The translocation of arsenite from roots to fronds was extremely efficient in P. vittata, with the As concentration in the xylem sap being 18–73 times greater than that in the external solution. For a comparison, the As concentration in the xylem sap of tomato was only 1.5–10% of the external solution (Xu et al., 2007), c. 4% in B. juncea (Pickering et al., 2000) and 17.5% in cucumber (Mihucz et al., 2005). Our unpublished data showed a range of 2–50% for several cereal species including barley (Hordeum vulgare), maize (Zea mays), wheat (Triticum aestivum), and rice (Oryza sativa). Using the ratio of xylem sap As to external As concentration as an indicator of xylem mobility, P. vittata is two to three orders of magnitude higher than the As nonhyperaccumulators already described. Therefore, efficient loading of arsenite to the xylem is likely to be a key step of As hyperaccumulation in P. vittata. The second contributing factor to the efficient xylem transport of arsenite may be that very little arsenite in the roots of P. vittata is complexed by thiol-containing compounds such as phytochelatins (Zhao et al., 2003; Raab et al., 2004). Complexation of arsenite by thiols is an important mechanism of As detoxification in nonhyperaccumulating plants (Sneller et al., 1999; Schmöger et al., 2000; Raab et al., 2005); complexation may decrease translocation of As from roots to shoots, especially if the arsenite–thiol complexes are subsequently sequestered in the root vacuoles. This interpretation reconciles two pieces of seemingly conflicting evidence regarding the xylem mobility of As: the extremely high mobility of arsenite in P. vittata as demonstrated in the present study and the recent report by Dhankher et al. (2006) that silencing arsenate reductase in the roots of Arabidopsis thaliana markedly increased As accumulation in the shoots. Dhankher et al. (2006) proposed that arsenate is the most mobile form of arsenic in the majority of plant species and that arsenite stays sequestered in roots. This model clearly does not apply to P. vittata. In A. thaliana, and perhaps also other As-nonhyperaccumulating plant species, arsenite may be less mobile than arsenate because of arsenite complexation and sequestration in roots, and possibly also because of the lack of an efficient xylem loading system for arsenite.
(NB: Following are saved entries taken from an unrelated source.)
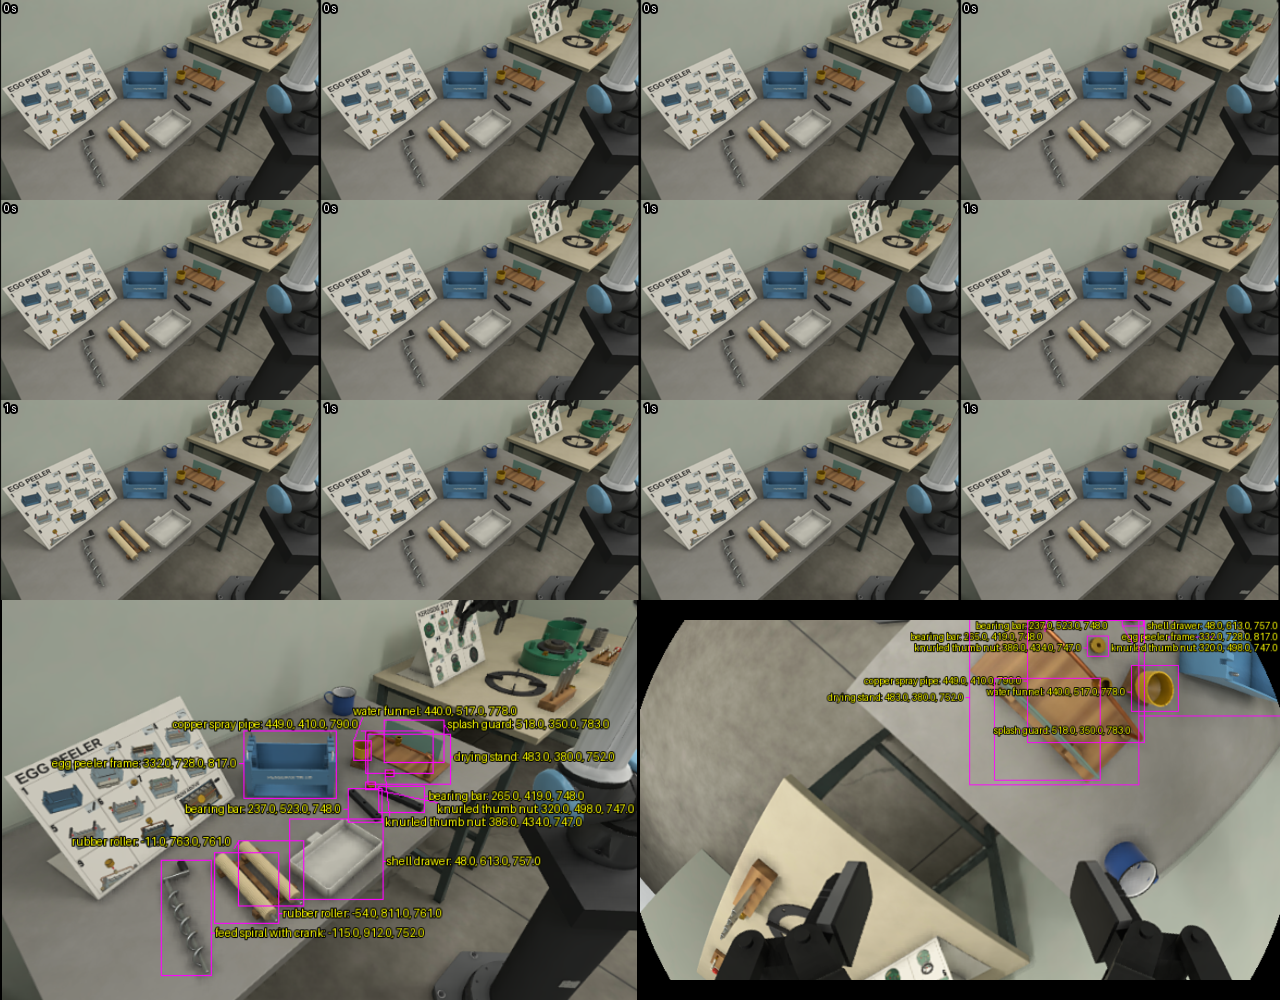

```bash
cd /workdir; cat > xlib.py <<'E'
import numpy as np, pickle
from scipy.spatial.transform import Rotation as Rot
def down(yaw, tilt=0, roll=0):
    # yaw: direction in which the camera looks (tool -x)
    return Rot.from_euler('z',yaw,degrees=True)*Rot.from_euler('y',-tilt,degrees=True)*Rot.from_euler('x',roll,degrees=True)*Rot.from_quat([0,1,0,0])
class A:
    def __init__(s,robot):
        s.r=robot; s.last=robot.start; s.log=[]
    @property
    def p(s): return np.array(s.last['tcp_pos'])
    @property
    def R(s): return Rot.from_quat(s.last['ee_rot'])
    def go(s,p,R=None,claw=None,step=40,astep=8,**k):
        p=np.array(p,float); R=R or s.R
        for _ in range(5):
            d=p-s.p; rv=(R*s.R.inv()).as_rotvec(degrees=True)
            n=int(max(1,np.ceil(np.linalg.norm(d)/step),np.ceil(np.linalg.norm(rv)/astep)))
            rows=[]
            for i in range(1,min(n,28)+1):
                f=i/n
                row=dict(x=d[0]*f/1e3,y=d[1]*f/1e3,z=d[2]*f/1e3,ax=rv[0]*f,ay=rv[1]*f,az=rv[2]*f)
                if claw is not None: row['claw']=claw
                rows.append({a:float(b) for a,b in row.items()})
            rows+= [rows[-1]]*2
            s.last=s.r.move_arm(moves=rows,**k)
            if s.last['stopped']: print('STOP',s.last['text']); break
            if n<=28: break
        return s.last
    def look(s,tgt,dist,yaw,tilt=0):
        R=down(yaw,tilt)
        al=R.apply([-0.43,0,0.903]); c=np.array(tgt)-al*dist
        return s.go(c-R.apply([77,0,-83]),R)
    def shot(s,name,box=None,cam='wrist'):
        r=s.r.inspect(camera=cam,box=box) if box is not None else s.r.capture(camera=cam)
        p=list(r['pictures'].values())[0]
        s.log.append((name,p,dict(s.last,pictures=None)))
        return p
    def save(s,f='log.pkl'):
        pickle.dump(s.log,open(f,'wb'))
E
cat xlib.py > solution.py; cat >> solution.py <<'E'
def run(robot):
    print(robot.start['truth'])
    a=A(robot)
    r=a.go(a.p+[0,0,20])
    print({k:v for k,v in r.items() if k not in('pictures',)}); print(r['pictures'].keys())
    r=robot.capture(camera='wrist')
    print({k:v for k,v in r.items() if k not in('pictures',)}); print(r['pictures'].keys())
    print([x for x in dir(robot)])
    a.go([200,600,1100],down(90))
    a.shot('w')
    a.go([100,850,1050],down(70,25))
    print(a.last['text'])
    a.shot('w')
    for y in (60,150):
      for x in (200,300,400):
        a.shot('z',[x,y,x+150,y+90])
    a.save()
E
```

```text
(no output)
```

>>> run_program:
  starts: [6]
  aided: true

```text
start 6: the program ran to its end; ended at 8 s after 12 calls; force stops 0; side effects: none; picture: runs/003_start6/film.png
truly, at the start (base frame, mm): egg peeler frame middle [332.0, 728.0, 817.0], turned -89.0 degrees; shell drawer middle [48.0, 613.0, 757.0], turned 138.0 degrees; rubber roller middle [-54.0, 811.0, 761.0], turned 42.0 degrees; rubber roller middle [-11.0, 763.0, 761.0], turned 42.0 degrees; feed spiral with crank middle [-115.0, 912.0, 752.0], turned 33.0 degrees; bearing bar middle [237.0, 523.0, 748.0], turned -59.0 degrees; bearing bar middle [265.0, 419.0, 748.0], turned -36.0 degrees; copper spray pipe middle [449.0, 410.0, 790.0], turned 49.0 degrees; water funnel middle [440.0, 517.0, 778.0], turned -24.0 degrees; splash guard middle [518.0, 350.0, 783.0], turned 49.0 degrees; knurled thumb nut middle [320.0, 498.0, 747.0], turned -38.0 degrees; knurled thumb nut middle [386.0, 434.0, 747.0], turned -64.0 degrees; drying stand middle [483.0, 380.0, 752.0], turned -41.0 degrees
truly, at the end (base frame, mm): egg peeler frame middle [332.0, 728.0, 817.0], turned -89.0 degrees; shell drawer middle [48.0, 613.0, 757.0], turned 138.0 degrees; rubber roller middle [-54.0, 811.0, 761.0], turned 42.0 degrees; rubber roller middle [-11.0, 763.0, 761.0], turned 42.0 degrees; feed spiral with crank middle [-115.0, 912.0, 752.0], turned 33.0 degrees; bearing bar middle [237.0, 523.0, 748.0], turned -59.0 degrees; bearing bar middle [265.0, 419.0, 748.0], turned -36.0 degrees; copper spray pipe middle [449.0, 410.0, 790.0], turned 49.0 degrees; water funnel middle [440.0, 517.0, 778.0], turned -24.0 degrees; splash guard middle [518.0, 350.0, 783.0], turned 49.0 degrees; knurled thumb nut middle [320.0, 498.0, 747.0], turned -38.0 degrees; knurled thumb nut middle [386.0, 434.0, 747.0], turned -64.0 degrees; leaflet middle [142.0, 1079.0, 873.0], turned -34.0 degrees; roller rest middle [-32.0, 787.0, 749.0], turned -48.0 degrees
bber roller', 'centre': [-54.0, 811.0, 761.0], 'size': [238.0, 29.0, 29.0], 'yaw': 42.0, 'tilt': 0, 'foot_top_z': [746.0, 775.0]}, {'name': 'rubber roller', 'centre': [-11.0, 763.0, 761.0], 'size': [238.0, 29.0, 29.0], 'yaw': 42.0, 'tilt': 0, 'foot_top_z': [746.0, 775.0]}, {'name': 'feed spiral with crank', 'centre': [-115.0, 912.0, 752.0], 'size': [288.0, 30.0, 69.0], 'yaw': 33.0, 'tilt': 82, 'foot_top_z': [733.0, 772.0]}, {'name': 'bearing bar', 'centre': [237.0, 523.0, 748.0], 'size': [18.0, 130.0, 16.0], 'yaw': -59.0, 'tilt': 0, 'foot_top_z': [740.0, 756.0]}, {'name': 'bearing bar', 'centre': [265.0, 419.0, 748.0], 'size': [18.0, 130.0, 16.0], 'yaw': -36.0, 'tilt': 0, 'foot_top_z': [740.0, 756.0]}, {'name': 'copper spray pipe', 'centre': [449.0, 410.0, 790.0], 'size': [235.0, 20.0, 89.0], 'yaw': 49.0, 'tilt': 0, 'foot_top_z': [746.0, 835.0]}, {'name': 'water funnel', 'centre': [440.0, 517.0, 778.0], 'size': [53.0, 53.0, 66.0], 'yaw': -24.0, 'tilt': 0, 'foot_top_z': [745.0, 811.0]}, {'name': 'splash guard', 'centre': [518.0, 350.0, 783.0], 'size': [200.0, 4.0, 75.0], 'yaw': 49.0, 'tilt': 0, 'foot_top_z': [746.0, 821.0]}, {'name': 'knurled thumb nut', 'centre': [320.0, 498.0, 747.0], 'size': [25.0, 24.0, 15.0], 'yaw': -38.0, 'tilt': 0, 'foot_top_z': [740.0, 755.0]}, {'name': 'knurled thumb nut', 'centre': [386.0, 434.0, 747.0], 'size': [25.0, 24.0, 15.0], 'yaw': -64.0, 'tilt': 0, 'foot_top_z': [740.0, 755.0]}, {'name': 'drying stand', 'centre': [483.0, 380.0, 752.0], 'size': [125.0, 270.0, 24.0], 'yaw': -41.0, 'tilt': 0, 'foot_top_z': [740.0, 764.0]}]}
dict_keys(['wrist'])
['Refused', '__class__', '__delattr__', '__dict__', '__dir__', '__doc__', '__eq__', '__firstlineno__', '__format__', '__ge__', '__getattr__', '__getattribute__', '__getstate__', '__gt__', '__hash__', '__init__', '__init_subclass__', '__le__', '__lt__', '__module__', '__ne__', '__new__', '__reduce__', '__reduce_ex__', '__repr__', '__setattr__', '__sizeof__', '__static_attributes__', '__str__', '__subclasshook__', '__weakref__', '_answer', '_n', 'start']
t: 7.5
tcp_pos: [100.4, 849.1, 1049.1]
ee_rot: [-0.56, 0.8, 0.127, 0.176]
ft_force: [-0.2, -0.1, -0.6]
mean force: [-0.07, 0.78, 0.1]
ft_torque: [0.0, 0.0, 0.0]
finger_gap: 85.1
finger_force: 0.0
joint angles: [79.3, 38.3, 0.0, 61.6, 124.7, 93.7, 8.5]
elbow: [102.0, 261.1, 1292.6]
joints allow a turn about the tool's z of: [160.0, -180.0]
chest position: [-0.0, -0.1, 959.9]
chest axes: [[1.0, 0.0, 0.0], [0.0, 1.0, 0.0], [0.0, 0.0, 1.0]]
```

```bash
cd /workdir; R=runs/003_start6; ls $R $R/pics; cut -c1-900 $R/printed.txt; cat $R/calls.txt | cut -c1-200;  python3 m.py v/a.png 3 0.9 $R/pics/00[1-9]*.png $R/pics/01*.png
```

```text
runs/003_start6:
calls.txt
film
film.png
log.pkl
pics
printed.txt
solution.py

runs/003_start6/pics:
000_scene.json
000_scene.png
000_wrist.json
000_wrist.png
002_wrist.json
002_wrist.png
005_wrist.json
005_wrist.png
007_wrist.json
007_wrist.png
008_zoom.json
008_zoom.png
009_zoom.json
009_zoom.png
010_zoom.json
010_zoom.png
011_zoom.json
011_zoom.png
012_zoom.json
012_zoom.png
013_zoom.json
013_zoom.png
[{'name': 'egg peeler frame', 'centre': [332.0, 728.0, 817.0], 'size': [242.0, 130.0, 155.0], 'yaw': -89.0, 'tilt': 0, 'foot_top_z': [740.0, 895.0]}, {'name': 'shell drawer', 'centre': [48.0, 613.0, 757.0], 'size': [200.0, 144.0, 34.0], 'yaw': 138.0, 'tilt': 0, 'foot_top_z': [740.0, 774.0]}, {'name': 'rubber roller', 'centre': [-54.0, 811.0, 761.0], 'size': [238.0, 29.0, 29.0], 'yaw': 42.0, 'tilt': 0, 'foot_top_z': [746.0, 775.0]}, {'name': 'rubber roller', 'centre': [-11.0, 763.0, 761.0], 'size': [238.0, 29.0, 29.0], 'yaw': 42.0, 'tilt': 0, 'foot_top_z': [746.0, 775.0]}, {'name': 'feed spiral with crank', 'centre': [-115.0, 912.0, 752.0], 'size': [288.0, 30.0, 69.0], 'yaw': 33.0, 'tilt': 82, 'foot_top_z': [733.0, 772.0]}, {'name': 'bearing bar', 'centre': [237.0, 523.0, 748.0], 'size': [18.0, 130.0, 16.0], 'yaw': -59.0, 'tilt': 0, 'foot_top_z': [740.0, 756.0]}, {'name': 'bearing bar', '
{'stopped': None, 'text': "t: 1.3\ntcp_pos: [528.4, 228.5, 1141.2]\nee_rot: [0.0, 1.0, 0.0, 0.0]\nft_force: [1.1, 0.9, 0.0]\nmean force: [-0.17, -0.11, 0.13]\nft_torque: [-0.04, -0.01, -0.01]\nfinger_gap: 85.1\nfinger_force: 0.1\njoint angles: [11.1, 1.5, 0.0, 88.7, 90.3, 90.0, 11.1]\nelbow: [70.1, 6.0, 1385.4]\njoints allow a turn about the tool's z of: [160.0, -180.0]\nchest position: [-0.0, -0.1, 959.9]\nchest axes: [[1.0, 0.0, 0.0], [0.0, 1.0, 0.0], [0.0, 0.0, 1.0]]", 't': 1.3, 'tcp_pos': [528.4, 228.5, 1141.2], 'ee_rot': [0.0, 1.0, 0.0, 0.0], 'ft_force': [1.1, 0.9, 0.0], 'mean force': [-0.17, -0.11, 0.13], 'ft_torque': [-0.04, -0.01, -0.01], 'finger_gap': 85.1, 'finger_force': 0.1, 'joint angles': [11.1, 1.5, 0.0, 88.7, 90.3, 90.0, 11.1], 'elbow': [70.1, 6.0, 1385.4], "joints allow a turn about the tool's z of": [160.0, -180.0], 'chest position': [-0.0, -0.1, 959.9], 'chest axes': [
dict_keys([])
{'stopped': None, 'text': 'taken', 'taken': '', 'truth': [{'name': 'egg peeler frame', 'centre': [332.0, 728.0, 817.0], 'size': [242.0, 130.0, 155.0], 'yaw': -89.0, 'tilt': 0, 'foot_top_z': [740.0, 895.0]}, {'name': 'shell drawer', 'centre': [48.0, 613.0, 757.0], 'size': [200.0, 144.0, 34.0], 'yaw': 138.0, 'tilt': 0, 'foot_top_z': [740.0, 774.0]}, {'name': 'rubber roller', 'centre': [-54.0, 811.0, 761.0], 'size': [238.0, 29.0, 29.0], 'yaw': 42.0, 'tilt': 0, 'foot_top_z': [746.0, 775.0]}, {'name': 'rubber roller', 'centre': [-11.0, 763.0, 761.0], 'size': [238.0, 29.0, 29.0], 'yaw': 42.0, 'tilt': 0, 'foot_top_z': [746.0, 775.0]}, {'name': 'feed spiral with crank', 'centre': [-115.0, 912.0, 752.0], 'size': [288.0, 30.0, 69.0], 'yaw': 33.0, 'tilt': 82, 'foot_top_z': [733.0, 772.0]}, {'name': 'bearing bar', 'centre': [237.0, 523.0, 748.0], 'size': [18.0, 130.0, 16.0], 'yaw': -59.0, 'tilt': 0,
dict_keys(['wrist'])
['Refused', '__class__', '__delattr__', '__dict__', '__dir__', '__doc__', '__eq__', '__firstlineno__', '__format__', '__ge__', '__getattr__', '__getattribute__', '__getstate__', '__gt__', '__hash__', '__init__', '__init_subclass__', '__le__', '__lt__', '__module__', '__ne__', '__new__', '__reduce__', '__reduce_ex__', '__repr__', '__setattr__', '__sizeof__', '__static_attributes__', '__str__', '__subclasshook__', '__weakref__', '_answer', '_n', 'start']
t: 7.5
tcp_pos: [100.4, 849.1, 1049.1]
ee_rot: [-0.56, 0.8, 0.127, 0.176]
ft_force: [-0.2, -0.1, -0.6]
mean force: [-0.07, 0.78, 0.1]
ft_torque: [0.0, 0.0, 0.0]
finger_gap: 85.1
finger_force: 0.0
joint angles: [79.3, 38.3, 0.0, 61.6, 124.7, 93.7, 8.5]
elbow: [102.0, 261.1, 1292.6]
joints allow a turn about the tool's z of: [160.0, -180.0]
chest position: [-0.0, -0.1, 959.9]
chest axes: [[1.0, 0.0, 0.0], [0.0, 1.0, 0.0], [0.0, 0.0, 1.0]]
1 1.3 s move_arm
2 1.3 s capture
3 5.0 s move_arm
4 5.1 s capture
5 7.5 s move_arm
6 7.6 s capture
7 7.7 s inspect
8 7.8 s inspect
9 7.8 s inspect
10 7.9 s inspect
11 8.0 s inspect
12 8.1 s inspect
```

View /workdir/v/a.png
The third possible contributing factor to the highly efficient translocation of arsenite in P. vittata is the lack of a strong efflux of arsenite from roots cells to the external solution (Fig. 3). Recently, it has been reported that the efflux of arsenite to the external medium, following arsenate reduction in roots, is a prominent process in tomato and rice (Xu et al., 2007). We have found that this is also the case in a range of other plant species including Arabidopsis thaliana, Holcus lanatus, wheat, barley and maize. Interestingly, P. vittata appeared to release very little arsenite to the nutrient solution during the 24-h exposure period. It thus appears that, although P. vittata possesses a highly efficient efflux system for arsenite for xylem loading, there is little efflux of arsenite to the external medium.
In conclusion, our study has identified arsenite as the predominant form of As transported in the xylem from roots to fronds of P. vittata. This transport is extremely efficient, possibly owing to one or more of the following reasons: efficient reduction of arsenate to arsenite in roots; hyper-expression of an arsenite efflux system toward xylem loading; lack of arsenite complexation by thiol compounds and sequestration in the root vacuoles; and weak efflux of arsenite to the external medium. Unravelling the mechanism responsible for the efficient xylem transport of arsenite in P. vittata is imperative to understanding of the As-hyperaccumulation phenotype.